Jonathan DeYoe 5:25 – 5:37
So you’re a philosopher. I love the fact that you just embraced that in your basic bio. So can we start with defining the term? Like, when you say philanthropy has gone wrong, what is the philanthropy that’s gone wrong?

Amy Schiller 5:37 – 6:48
So philanthropy is both a practice of money with lots of sort of vehicles and institutions that we can get into. It is also a sensibility. The word literally means love of humanity. And I took that as an opportunity to ask that we define humanity in the most capacious way possible. So we get to say, what does it mean to love humanity? It’s not just about ensuring the minimum survival or the sort of minimum quality of life for the maximum number of people. But to love humanity is to love what makes us human. Our ability to imagine, to create, to collaborate, to enjoy leisure and each other. There’s lots of things that really make us feel human and express our full humanity. So that’s really where I direct my attention, is, how can philanthropy fulfill this ideal? And then what are the kind of practical applications of that ideal that are in the ways we deploy money and the sensibility that guides it?

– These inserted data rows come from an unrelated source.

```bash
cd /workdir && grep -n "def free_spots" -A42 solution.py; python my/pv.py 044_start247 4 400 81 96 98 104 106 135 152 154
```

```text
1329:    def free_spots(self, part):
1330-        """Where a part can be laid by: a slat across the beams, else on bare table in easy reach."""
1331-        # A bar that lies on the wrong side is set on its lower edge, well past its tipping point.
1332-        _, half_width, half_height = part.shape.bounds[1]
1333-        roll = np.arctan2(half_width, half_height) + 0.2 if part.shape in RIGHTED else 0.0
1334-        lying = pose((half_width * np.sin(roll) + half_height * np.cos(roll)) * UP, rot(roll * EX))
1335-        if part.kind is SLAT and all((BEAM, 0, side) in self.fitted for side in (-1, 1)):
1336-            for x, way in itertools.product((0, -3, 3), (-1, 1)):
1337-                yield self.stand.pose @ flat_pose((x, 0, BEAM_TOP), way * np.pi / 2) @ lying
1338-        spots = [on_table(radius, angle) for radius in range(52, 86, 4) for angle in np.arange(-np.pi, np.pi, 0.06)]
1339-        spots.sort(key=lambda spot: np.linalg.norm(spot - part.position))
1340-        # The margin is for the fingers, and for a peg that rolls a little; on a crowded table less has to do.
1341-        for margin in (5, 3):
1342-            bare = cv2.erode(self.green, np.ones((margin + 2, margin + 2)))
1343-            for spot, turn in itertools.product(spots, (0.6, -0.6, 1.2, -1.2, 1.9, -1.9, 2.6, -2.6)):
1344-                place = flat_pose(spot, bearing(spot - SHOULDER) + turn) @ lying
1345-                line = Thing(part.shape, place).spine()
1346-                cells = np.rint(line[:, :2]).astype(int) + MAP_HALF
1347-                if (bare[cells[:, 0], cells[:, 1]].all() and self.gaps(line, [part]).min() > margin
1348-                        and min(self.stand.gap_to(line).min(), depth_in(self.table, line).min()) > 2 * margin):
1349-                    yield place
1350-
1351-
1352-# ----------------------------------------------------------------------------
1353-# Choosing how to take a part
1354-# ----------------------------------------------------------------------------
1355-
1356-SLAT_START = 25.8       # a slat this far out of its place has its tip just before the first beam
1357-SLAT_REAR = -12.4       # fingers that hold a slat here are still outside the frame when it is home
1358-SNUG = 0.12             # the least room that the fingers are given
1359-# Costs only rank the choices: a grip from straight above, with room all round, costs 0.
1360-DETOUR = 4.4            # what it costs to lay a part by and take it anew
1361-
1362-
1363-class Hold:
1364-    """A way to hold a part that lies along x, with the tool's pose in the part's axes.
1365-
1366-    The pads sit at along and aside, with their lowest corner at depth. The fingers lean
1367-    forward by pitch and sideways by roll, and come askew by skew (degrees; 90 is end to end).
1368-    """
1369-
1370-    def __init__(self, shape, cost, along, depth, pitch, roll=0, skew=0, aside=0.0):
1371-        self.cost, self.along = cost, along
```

Jonathan DeYoe 6:48 – 6:54
Can you point to some of the, I guess, problematic trends in contemporary philanthropy? Like what? Specific things that have gone wrong?

Amy Schiller 6:55 – 9:46
Okay. Right. So the concern for me was, in my fundraising career, I noticed a real shift in vocabulary when donors talked about why they made their gifts. I heard less and less conversation about community, biography, values, some sense of embeddedness in a broader fabric, and more about a very analytical approach of looking at the greatest roi, the greatest yield, the best performance. And I understood it as a sense like, if philanthropy feels confusing or diffuse or difficult to understand, it would feel very reassuring, very validating to approach it just as you would your investments. Right? Like, you just transpose that framework. But it troubled me because I felt like that was forfeiting the opportunity to engage with money from a more soulful place, from a more human place, to sort of get in touch with what shaped us as human beings. How can we provide those things to others, another modality of being in the world? So, more practically, what I saw happening, not just in those conversations, but then in my subsequent research, was the rise of a number of trends that encouraged major funders, and really where major funders encouraged then, yet a broader universe. So this would start with Bill Gates, and then sort of extend into a new iteration known as effective altruism. But we had this mentality that said, philanthropy should address questions of efficiency, should address questions of maximizing returns in quantifiable ways, then that was a very absolutist perspective, that if you give, I want to know the exact return on investment per dollar, which means something quantifiable, like number of lives saved or the quality of adjusted life years that were gained. There’s nothing wrong, intrinsically with that being a priority. The problem was, again, the absolutism of that. So you have this sort of ideological spread of philanthropy sort of being held to a standard of producing social results. The way it would financial results and expecting philanthropists to give accordingly and prioritize their giving accordingly. So that’s mainly the problems I saw, had to do with that ideological creep and the rise of intensification on saving lives and other sort of quantifiable projects at the expense of quality of life, projects that really made life worth living in rich communities that sort of was no longer legible or legitimate in the eyes of very influential philanthropists, and then all the way down the line to small givers.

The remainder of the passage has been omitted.